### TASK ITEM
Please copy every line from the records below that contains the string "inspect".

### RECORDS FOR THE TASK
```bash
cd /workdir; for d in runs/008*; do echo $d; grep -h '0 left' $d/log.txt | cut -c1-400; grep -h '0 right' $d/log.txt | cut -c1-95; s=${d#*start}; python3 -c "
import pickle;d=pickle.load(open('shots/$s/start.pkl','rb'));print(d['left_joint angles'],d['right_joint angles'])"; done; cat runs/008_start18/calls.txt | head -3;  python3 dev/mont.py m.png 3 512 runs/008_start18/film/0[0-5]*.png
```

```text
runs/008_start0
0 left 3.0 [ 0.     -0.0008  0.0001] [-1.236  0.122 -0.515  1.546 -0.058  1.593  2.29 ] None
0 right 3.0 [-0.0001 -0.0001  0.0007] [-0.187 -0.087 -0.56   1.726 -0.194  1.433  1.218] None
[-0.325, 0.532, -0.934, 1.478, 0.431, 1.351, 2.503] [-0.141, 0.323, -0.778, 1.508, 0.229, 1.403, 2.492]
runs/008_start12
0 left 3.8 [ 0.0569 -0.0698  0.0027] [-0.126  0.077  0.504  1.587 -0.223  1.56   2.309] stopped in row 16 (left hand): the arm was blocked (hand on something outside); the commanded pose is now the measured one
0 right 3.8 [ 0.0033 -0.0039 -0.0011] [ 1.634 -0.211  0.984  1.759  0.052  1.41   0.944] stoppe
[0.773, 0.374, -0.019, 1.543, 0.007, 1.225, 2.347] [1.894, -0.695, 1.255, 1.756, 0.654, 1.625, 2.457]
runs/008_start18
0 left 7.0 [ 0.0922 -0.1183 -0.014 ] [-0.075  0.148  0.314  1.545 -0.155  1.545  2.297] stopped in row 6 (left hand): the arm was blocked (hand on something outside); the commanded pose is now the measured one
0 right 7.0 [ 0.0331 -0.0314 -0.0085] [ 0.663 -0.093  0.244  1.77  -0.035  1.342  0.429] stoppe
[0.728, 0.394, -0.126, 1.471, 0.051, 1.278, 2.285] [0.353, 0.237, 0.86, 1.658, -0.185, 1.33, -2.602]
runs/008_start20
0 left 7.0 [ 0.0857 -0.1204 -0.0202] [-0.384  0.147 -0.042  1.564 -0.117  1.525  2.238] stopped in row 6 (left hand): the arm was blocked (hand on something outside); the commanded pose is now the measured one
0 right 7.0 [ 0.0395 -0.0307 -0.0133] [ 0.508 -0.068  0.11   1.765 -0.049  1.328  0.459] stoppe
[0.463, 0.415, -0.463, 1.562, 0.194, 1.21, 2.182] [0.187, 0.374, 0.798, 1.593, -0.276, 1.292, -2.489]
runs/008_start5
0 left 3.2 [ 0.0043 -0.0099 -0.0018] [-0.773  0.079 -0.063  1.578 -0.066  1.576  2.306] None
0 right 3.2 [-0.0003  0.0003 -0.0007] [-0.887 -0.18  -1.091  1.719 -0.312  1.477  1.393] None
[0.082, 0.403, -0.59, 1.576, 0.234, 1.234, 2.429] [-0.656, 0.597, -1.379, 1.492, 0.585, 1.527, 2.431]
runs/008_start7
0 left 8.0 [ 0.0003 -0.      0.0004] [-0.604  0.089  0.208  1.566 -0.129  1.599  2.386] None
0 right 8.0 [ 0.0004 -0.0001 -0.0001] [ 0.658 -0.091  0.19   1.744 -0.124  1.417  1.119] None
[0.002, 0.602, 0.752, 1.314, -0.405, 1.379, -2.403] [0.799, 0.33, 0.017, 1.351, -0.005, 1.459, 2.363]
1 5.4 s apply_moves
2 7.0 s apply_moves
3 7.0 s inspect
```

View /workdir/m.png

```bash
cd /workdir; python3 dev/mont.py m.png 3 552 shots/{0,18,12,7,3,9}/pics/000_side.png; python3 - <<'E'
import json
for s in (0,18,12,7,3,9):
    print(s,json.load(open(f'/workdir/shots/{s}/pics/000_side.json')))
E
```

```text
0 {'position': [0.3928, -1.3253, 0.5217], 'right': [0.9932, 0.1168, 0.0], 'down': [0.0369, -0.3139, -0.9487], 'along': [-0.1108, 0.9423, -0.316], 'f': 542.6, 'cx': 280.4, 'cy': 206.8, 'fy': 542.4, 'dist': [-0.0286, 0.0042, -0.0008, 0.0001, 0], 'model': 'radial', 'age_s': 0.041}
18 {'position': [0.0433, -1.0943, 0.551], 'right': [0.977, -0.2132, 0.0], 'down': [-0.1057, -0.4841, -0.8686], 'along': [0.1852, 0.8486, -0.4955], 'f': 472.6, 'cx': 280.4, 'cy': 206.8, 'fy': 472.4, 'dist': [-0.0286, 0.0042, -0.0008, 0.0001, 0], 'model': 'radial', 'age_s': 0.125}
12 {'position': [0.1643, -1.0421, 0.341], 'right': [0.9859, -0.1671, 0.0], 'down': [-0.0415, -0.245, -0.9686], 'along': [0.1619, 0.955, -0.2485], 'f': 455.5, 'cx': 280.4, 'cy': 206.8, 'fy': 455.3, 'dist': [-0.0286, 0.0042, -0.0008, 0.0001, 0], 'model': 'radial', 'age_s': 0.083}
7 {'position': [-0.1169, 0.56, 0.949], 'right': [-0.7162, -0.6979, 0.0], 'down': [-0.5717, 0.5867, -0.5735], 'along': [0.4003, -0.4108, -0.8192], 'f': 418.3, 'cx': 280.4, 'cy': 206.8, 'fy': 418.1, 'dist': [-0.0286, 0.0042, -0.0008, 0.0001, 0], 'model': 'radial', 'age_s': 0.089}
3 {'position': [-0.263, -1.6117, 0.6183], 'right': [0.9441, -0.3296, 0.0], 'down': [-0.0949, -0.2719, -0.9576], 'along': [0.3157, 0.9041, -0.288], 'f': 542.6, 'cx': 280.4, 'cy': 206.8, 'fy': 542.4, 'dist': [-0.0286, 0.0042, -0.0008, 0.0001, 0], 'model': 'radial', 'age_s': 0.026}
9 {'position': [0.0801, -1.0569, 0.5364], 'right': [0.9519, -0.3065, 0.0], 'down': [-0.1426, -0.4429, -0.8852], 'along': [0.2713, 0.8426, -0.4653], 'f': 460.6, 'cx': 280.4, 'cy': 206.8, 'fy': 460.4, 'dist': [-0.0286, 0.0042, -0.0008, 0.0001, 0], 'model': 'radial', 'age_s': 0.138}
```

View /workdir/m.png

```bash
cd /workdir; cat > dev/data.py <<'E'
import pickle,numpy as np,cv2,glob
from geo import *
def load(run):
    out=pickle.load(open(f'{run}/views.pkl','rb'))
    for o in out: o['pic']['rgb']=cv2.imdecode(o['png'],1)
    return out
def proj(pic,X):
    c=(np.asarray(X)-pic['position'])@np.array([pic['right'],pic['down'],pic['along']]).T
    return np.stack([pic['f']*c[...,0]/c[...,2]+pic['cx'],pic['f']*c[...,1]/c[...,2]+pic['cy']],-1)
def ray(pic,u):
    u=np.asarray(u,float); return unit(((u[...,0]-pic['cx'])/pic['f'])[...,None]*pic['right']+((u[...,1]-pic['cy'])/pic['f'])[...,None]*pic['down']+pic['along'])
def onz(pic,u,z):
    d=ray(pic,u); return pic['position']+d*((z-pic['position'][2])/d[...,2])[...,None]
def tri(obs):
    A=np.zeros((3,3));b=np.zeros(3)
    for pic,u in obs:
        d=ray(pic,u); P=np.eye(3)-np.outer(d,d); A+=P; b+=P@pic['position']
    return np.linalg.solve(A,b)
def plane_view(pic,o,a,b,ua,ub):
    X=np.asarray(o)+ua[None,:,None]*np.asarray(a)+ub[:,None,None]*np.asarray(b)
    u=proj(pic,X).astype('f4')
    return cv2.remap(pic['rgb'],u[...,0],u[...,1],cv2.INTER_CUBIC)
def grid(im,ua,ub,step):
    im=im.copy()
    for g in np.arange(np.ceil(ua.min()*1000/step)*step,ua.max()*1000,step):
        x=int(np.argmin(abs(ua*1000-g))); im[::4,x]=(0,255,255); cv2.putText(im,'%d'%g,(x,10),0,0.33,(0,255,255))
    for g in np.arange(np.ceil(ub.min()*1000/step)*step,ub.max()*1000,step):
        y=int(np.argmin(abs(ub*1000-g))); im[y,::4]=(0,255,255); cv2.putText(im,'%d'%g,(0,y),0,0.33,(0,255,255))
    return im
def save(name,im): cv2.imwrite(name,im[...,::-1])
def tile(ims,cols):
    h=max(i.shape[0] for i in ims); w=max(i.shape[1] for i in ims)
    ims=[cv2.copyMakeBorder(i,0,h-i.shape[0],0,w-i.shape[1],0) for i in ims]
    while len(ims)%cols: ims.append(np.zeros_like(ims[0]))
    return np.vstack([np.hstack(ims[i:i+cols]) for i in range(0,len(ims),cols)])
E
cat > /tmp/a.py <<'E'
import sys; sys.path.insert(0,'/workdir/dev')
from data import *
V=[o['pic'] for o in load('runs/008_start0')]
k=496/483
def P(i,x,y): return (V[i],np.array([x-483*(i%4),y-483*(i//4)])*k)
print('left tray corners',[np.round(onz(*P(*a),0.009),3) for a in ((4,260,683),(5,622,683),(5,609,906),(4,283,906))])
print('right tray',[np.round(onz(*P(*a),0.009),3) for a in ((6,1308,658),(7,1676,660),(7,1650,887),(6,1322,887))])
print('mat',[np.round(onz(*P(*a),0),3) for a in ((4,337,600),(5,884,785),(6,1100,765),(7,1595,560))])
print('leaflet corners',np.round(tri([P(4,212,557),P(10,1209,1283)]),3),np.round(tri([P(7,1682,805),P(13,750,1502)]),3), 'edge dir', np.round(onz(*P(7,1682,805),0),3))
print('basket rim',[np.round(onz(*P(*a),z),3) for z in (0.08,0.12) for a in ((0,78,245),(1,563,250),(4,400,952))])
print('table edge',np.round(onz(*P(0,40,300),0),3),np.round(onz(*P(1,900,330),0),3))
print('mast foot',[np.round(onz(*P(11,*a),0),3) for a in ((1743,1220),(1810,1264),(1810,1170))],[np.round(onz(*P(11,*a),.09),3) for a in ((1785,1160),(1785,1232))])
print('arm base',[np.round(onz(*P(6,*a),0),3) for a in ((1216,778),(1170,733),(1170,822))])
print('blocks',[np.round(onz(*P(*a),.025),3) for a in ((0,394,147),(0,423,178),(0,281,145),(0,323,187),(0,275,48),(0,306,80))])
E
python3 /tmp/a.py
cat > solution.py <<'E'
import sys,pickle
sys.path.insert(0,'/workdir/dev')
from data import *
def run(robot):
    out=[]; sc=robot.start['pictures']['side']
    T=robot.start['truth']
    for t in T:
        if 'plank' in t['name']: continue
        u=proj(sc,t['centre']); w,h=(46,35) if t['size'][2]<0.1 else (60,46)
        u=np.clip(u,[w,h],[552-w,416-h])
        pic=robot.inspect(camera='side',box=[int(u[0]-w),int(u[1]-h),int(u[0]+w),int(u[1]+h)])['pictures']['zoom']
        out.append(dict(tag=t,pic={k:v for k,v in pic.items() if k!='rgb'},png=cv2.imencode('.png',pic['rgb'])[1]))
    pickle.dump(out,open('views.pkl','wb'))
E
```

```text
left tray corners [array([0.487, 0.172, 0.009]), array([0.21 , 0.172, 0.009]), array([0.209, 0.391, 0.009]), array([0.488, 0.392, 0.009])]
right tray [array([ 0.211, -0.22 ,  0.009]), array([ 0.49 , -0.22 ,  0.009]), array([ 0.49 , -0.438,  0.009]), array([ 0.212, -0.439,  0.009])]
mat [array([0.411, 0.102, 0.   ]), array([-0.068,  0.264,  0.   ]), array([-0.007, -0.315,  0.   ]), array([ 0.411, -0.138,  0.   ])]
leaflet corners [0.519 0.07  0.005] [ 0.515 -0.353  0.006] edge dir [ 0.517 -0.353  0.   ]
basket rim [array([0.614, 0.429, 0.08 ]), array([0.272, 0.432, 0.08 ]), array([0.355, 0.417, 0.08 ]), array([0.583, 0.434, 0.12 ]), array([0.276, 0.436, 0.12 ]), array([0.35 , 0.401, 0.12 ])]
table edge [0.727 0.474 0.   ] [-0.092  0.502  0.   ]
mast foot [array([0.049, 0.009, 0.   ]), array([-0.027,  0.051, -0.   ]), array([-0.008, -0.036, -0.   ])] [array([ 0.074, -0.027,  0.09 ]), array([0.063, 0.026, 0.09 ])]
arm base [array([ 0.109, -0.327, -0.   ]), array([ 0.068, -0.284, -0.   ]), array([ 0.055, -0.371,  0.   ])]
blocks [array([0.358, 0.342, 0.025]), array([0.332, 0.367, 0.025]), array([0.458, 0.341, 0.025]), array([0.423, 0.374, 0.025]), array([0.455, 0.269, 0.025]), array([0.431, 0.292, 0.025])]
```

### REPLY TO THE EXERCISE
3 7.0 s inspect
        pic=robot.inspect(camera='side',box=[int(u[0]-w),int(u[1]-h),int(u[0]+w),int(u[1]+h)])['pictures']['zoom']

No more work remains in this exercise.